Tuesday, May 01, 2007

The sources of creative writing


Creative writing, it sometimes seems, is all things to all people. It’s storytelling, writing poetry, sketches and skits, but would you call writing a diary entry creative writing – most definitely not. What about so called ‘cause and effect essays’? Again, the answer is no.

So what is it that defines creative writing from all the other kinds of writing we do? Well, for a start, the answer is in the phrase – it’s creative (to create – to bring into being Collins). That doesn’t get us much further. Let’s see what the practitioners say it is – the gurus of wikipedia, no less.

Creative writing is a term used to distinguish certain types of writing from writing in general. The lack of specificity of the term is partly intentional, designed to make the process of writing accessible to everyone and to ensure that non-traditional, or traditionally low-status writing (for example, writing by marginalized social groups, experimental writing, genre fiction) is not excluded from academic consideration or dismissed as trivial. en.wikipedia.org/wiki/Creative_writing

Verbosity doesn’t seem to enlighten, and this entry looks as if it’s part of a UN charter. So I’ll have a go. Creative writing is that type of writing that spells out in words what can be but isn’t, what could have happened but didn’t. To quote Albert Szent-Gy-rgi, talking about discovery, which seems to be involved in the process of creative writing, it consists in seeing what everybody else has seen and thinking what nobody else has thought.

All this needs illustration – something people writing creatively do well. If, as Arthur Schopenhauer says, ‘every man takes the limit of his field of vision for the limits of the world’, creative writers go beyond their field of vision. How else would you account for the novels of Jules Verne or HG Wells, but also of Jane Austen who, we are told, never married, and lived most of her short life within her parish boundaries in the south of England.

For doesn’t creative writing stem from two areas – from your imagination, and from real life experiences recreated and tweaked to fit into a story. Again, best to illustrate.

I recently came across the name of one of my college lecturers on a website. I recalled taking part in his seminars and reading out my first seminar paper for him. He sat idly gazing out of his study window as I rattled on, but quickly spun on his chair to confront me with a point I was trying to make or had made.
“So he was listening,” I thought.

Of course, he didn’t remember me from the multitude of students who passed through that room – how could he, but I did – well!

Now, if the bulk of our memories of our past experience of living lies under layers of our subconscious, what brings one particular experience to the fore is present significance. Creative writing can give a past experience present significance.

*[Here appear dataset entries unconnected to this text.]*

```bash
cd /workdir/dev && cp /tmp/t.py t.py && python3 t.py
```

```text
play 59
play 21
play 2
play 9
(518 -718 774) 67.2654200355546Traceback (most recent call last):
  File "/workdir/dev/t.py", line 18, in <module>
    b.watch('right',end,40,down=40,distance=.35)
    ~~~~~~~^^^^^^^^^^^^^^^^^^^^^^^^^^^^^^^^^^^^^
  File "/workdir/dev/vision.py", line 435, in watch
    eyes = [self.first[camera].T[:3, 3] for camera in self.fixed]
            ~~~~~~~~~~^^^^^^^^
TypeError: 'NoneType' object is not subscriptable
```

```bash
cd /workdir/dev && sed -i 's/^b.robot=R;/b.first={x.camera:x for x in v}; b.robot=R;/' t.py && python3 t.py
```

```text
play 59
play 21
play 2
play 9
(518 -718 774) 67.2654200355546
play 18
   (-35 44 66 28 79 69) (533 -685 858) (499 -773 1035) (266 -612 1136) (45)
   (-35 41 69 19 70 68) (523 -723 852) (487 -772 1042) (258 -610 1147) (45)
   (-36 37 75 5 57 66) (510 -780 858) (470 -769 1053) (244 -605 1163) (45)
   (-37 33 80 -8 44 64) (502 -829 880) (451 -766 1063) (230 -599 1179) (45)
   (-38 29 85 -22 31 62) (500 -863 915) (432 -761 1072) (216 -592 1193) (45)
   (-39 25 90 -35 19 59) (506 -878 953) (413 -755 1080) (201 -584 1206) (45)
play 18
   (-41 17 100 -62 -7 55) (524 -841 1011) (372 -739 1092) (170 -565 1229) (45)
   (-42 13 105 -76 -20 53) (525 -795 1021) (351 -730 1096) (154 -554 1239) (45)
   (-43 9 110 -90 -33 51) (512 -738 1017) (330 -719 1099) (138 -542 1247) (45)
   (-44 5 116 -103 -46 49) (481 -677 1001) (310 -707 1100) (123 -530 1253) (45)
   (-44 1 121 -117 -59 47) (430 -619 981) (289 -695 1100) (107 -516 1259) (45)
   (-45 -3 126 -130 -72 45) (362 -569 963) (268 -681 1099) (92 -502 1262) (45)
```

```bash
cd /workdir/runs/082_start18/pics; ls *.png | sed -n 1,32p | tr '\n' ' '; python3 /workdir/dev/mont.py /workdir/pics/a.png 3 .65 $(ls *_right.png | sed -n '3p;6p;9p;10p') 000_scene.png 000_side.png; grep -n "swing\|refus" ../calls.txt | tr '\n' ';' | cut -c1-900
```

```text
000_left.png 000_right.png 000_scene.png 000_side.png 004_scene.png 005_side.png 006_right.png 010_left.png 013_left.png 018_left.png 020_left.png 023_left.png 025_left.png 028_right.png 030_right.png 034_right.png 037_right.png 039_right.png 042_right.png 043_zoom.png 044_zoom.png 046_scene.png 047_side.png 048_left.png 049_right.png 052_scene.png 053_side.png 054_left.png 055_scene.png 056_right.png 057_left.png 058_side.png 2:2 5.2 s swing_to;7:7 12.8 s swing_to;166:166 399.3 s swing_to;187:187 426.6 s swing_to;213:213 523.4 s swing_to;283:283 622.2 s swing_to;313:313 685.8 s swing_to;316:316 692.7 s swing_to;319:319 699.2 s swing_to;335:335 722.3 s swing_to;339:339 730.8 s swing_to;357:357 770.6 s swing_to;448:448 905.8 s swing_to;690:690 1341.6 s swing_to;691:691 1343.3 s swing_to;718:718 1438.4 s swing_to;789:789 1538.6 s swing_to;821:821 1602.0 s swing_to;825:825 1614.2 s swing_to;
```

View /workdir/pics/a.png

If I were to write up my experience of reading my seminar paper to my group and my tutor, that could hardly be called creative writing. If that man who probably still sits looking out onto the green lawns outside his study while undergraduates sweat and toil with their seminar papers, were to write it up, adding what he could not recall exactly, and drawing upon his experience of just such a scenario, that would be creative writing.

In recreating that moment, embellishing it for effect, substituting a spotty youth with, let us say, a beautiful young woman, he would be taking what Marcel Proust calls the real voyage of discovery, ‘which consists not in seeking new landscapes, but in having new eyes’.

Having stayed in his book lined study, and turning from the view from his window for a moment, the tutor would be drawing upon his experience of life, colouring it with his imagination, until, half way through the seminar, he writes, an irate young man rushes into the room and drags the young woman out by her hair.

It didn’t happen that way, but it could have done – it did happen that way on the page caught in a ray of sun streaming in from the window at the writer’s back. That is what creative writing is – using what God gave you and what you know to create – recreate in this case – something that can be but isn’t, what could have happened but didn’t.

The art comes in making something so believable that readers turn the page. They wouldn’t want to read about another day in the life of a university lecturer per se, but they would if it involved the solving of a murder.

Ascribing motives to somebody who never existed to explain what never occurred is at the heart of what creative writing is about. You don’t need to go hunting for big game in Kenya before you include it in a story – it just helps if you do.